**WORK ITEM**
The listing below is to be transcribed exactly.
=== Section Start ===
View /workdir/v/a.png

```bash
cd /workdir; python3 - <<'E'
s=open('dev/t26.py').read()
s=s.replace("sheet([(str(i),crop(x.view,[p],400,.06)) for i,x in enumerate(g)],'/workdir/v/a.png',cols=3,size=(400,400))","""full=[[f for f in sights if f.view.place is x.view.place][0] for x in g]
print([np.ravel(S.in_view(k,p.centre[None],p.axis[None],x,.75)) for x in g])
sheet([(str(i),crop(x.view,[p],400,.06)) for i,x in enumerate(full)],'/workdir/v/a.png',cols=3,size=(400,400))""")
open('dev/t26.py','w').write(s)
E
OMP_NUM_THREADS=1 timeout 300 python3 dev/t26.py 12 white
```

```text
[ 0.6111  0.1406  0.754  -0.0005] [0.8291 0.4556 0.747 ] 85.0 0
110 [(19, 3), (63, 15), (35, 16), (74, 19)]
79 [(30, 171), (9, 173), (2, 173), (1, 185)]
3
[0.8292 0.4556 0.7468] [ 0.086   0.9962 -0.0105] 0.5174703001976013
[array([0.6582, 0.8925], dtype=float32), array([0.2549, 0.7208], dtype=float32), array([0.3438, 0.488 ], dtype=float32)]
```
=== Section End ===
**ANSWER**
View /workdir/v/a.png

```bash
cd /workdir; python3 - <<'E'
s=open('dev/t26.py').read()
s=s.replace("sheet([(str(i),crop(x.view,[p],400,.06)) for i,x in enumerate(g)],'/workdir/v/a.png',cols=3,size=(400,400))","""full=[[f for f in sights if f.view.place is x.view.place][0] for x in g]
print([np.ravel(S.in_view(k,p.centre[None],p.axis[None],x,.75)) for x in g])
sheet([(str(i),crop(x.view,[p],400,.06)) for i,x in enumerate(full)],'/workdir/v/a.png',cols=3,size=(400,400))""")
open('dev/t26.py','w').write(s)
E
OMP_NUM_THREADS=1 timeout 300 python3 dev/t26.py 12 white
```

```text
[ 0.6111  0.1406  0.754  -0.0005] [0.8291 0.4556 0.747 ] 85.0 0
110 [(19, 3), (63, 15), (35, 16), (74, 19)]
79 [(30, 171), (9, 173), (2, 173), (1, 185)]
3
[0.8292 0.4556 0.7468] [ 0.086   0.9962 -0.0105] 0.5174703001976013
[array([0.6582, 0.8925], dtype=float32), array([0.2549, 0.7208], dtype=float32), array([0.3438, 0.488 ], dtype=float32)]
```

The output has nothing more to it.